Screen Shot spoke to Adrienne Mayor, a research scholar in Classics and the History and Philosophy of Science and Technology Program at Stanford, who wrote Gods and Robots: Myths, Machines, and Ancient Dreams of Technology. Mayor told us about the many links between religion and robots from ancient Greece to today, and her opinion on robot priests like Mindar. “Religious automatons were intended to evoke awe and display power in antiquity. We should be aware that similar motives could underlie using AI and robots today,” Mayor says.
When talking about the possibility of AI being implemented in religion, Mayor poses the questions that everyone should be asking themselves: “How can one trust that the machine learning and algorithms would always be beneficial to the users and not to the makers and deployers of robot priests? Could AI distinguish between immoral acts and moral values?
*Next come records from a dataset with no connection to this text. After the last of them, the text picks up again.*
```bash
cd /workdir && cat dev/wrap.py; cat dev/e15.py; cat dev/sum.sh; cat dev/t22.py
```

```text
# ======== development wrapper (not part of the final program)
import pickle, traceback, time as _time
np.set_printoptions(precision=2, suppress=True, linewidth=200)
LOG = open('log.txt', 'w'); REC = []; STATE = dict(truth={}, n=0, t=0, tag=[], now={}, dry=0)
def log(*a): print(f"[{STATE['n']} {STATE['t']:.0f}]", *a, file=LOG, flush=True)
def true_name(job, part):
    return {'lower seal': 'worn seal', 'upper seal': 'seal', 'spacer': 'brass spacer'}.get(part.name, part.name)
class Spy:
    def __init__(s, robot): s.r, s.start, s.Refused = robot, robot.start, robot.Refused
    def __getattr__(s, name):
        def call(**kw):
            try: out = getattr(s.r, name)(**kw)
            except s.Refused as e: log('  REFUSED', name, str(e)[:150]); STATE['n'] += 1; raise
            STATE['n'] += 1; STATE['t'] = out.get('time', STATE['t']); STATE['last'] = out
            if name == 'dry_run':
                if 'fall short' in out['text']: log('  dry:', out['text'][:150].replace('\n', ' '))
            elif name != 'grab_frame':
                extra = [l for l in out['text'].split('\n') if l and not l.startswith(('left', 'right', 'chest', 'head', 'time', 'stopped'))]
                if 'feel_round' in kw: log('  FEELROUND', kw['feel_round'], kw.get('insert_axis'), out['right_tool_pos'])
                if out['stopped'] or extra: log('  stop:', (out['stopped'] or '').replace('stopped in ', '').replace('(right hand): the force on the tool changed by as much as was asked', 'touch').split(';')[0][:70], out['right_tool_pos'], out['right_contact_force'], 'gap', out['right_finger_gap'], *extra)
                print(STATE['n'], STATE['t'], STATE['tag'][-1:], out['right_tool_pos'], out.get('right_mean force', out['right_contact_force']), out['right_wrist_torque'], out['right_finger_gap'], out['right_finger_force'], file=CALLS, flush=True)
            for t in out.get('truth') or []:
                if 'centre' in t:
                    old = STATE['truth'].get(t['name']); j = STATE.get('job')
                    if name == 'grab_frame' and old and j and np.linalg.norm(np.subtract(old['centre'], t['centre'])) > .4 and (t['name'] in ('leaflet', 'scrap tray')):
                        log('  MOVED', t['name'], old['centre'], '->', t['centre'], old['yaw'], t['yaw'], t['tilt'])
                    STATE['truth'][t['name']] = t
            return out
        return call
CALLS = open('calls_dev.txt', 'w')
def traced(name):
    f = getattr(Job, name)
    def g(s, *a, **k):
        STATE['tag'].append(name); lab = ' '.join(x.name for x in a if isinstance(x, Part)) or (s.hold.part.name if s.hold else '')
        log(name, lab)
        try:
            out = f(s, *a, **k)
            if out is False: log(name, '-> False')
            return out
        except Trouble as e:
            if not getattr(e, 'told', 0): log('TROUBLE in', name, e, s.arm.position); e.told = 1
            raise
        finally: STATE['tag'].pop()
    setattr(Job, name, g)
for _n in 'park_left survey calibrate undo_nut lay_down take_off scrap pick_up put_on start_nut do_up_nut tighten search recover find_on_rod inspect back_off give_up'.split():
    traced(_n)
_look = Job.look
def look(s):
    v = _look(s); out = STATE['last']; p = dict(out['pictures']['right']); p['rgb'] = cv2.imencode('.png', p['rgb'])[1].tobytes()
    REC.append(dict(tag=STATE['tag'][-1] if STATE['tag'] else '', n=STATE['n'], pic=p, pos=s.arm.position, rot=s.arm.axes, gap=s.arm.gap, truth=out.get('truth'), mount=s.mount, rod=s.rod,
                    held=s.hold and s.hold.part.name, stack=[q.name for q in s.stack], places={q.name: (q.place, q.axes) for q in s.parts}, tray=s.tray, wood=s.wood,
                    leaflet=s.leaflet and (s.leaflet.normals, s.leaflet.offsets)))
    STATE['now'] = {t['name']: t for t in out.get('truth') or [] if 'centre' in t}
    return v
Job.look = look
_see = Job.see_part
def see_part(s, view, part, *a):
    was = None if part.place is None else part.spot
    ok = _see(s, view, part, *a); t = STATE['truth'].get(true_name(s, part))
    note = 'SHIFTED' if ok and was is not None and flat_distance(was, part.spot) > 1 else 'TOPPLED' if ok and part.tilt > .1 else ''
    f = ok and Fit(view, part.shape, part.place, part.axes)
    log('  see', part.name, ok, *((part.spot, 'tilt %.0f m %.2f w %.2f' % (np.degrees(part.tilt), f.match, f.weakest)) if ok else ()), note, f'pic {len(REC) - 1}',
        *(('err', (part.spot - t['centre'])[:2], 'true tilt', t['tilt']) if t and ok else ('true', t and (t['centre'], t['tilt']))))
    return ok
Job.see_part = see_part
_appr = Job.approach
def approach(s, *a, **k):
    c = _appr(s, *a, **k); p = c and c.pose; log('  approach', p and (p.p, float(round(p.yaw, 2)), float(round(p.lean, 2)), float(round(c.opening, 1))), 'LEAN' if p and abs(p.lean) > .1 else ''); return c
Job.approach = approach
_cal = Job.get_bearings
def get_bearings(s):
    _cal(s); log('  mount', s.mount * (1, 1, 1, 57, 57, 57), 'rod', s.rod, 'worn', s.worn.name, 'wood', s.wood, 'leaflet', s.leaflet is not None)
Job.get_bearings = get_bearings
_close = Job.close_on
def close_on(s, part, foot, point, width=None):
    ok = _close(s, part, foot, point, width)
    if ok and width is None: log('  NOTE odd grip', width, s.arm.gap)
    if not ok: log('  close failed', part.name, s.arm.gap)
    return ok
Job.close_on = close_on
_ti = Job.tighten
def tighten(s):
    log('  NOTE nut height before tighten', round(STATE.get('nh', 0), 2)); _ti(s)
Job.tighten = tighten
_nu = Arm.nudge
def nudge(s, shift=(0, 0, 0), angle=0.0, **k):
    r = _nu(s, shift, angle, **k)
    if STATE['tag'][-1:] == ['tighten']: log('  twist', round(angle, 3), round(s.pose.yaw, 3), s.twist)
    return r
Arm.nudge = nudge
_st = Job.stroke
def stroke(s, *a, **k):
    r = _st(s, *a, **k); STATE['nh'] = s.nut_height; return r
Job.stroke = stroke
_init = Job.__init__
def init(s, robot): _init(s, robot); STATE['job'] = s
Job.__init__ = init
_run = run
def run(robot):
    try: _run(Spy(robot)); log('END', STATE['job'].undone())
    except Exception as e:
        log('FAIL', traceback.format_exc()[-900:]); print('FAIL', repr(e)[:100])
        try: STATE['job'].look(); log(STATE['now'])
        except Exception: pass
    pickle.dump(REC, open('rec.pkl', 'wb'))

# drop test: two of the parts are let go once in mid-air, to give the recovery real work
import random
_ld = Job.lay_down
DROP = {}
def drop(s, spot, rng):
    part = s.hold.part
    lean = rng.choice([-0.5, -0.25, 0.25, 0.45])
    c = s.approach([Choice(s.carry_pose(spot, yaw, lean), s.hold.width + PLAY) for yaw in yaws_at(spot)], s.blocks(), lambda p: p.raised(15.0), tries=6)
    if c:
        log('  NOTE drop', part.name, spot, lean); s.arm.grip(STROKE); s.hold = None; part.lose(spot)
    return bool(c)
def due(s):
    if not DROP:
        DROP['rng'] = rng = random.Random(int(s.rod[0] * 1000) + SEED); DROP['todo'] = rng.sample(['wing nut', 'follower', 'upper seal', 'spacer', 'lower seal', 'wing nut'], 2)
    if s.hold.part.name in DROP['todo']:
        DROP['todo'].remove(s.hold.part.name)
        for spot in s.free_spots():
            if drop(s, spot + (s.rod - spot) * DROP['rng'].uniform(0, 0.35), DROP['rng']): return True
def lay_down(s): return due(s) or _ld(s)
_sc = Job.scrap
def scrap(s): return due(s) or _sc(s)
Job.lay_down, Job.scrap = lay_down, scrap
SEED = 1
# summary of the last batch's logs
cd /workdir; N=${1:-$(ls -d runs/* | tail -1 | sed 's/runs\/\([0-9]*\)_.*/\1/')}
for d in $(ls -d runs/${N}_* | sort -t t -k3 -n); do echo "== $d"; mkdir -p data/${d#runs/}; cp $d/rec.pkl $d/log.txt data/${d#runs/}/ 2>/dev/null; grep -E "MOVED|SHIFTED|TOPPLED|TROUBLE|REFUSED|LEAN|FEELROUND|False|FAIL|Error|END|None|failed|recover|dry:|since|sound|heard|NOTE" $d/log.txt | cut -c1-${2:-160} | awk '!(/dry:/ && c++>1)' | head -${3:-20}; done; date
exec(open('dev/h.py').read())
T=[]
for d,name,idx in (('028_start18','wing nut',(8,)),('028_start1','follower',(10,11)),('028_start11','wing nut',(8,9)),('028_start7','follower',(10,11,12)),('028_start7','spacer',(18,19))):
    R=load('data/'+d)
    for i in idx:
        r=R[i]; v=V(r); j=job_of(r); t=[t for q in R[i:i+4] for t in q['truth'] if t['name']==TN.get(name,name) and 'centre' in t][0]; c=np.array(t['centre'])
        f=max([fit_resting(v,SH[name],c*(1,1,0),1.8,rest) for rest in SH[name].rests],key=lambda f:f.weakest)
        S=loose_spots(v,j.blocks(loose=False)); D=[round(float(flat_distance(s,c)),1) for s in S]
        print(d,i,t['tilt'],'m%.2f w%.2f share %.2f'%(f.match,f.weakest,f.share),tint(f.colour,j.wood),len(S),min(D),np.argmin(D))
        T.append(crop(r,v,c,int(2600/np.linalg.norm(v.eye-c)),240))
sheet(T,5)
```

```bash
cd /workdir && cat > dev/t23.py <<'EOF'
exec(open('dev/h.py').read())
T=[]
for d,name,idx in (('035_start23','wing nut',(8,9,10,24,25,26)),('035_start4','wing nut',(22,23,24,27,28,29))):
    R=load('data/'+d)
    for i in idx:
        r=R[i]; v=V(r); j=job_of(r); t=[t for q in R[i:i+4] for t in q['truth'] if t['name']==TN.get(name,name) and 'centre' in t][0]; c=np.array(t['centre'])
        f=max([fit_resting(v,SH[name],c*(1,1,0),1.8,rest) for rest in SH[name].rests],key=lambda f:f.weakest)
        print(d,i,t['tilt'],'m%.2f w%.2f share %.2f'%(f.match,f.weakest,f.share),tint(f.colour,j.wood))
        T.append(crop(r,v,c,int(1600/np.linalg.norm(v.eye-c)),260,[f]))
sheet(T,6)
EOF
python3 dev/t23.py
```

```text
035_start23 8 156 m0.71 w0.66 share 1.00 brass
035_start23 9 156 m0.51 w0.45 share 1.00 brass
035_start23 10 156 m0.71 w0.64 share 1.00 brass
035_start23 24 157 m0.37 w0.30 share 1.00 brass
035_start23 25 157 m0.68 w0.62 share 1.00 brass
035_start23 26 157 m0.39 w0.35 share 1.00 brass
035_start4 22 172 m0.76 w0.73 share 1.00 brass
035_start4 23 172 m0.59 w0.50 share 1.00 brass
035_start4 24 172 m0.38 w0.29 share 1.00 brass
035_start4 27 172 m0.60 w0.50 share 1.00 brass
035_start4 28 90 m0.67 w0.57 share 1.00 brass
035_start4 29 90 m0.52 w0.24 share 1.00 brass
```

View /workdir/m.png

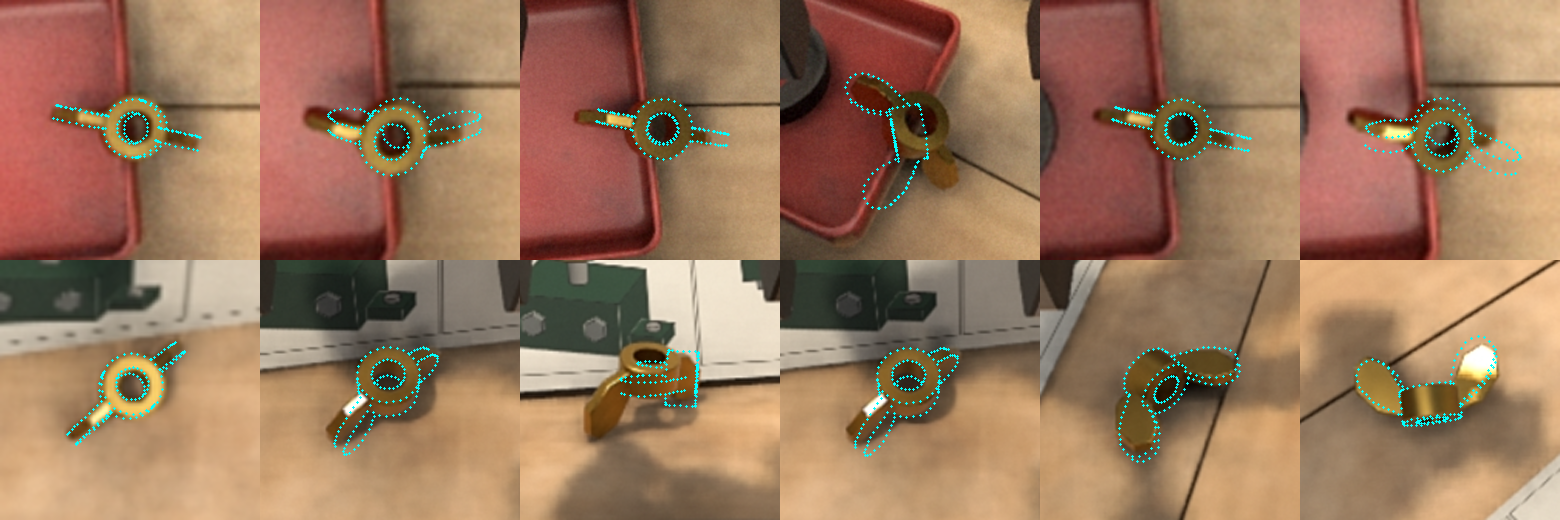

Could AI discern motives and intentions and recognise sincere remorse, experience empathy, or truly embody the human qualities of mercy and forgiveness?” The doubts and uncertainty that surround this technology explain why people feel uncomfortable about the prospect. Some religions, however, might be better fitted than others, explains Mayor, “To Buddhists it doesn’t matter whether the force turning the wheel has consciousness or not. Religions that value internal reflection, intentional heartfelt prayer, spiritual guidance based on experience and empathy, and ethical decision making in complex social situations don’t seem particularly compatible with robots and AI.”
Another example of robots being used in religion is Sanctified Theomorphic Operator (SanTo), a figurine shaped like a Catholic saint. Created by roboticist Gabriele Trovato, SanTo answers people’s worry with verses from the Bible, specifically providing comfort and assistance to the elderly. This shows that certain positive potential that AI could bring to religion can’t be completely ignored—robots can perform religious rituals when human priests can’t, and hey can reach more worshippers.
The negative ramifications, however, seem to outnumber the positive ones. Are we willing to alter religion, a topic that has created so much chaos, and still does? By giving these robots AI machine-learning abilities, we would give them the power to tell us how to feel, how to ‘repent’, and what to do. The ethical and spiritual responses from those religious robots will need to be carefully crafted for worshippers to finally trust them. Robot priests are happening, but before preaching it, we need to look at how it will be designed, implemented, and received.